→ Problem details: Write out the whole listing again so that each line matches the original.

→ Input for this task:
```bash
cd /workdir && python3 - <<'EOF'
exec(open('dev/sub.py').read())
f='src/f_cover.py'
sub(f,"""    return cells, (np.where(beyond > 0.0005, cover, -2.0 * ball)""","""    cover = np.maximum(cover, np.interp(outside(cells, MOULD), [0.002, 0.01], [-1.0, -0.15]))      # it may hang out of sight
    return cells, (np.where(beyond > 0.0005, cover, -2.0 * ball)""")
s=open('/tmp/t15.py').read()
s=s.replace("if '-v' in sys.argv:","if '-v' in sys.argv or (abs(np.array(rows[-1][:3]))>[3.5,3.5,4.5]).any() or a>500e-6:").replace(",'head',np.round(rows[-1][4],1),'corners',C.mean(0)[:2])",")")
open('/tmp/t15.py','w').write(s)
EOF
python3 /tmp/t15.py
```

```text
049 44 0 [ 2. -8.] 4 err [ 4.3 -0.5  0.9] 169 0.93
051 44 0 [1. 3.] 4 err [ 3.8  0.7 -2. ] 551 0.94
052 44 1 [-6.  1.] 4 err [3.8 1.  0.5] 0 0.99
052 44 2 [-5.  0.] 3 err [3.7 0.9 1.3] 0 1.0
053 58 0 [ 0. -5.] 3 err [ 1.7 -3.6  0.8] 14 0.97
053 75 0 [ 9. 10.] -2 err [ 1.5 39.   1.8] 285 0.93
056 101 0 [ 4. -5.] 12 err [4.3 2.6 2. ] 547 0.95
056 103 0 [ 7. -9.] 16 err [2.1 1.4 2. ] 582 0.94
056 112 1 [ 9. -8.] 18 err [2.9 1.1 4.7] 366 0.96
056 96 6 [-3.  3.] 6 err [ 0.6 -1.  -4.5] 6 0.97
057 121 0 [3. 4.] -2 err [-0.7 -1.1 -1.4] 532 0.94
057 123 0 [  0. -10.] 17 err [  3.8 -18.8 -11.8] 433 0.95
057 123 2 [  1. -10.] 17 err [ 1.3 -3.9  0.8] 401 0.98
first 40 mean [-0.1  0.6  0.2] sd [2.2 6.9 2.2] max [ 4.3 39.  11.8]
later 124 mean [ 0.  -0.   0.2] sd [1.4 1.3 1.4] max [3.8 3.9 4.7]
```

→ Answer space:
```bash
cd /workdir && python3 - <<'EOF'
exec(open('dev/sub.py').read())
f='src/f_cover.py'
sub(f,"""    return cells, (np.where(beyond > 0.0005, cover, -2.0 * ball)""","""    cover = np.maximum(cover, np.interp(outside(cells, MOULD), [0.002, 0.01], [-1.0, -0.15]))      # it may hang out of sight
    return cells, (np.where(beyond > 0.0005, cover, -2.0 * ball)""")
s=open('/tmp/t15.py').read()
s=s.replace("if '-v' in sys.argv:","if '-v' in sys.argv or (abs(np.array(rows[-1][:3]))>[3.5,3.5,4.5]).any() or a>500e-6:").replace(",'head',np.round(rows[-1][4],1),'corners',C.mean(0)[:2])",")")
open('/tmp/t15.py','w').write(s)
EOF
python3 /tmp/t15.py
```

```text
049 44 0 [ 2. -8.] 4 err [ 4.3 -0.5  0.9] 169 0.93
051 44 0 [1. 3.] 4 err [ 3.8  0.7 -2. ] 551 0.94
052 44 1 [-6.  1.] 4 err [3.8 1.  0.5] 0 0.99
052 44 2 [-5.  0.] 3 err [3.7 0.9 1.3] 0 1.0
053 58 0 [ 0. -5.] 3 err [ 1.7 -3.6  0.8] 14 0.97
053 75 0 [ 9. 10.] -2 err [ 1.5 39.   1.8] 285 0.93
056 101 0 [ 4. -5.] 12 err [4.3 2.6 2. ] 547 0.95
056 103 0 [ 7. -9.] 16 err [2.1 1.4 2. ] 582 0.94
056 112 1 [ 9. -8.] 18 err [2.9 1.1 4.7] 366 0.96
056 96 6 [-3.  3.] 6 err [ 0.6 -1.  -4.5] 6 0.97
057 121 0 [3. 4.] -2 err [-0.7 -1.1 -1.4] 532 0.94
057 123 0 [  0. -10.] 17 err [  3.8 -18.8 -11.8] 433 0.95
057 123 2 [  1. -10.] 17 err [ 1.3 -3.9  0.8] 401 0.98
first 40 mean [-0.1  0.6  0.2] sd [2.2 6.9 2.2] max [ 4.3 39.  11.8]
later 124 mean [ 0.  -0.   0.2] sd [1.4 1.3 1.4] max [3.8 3.9 4.7]
```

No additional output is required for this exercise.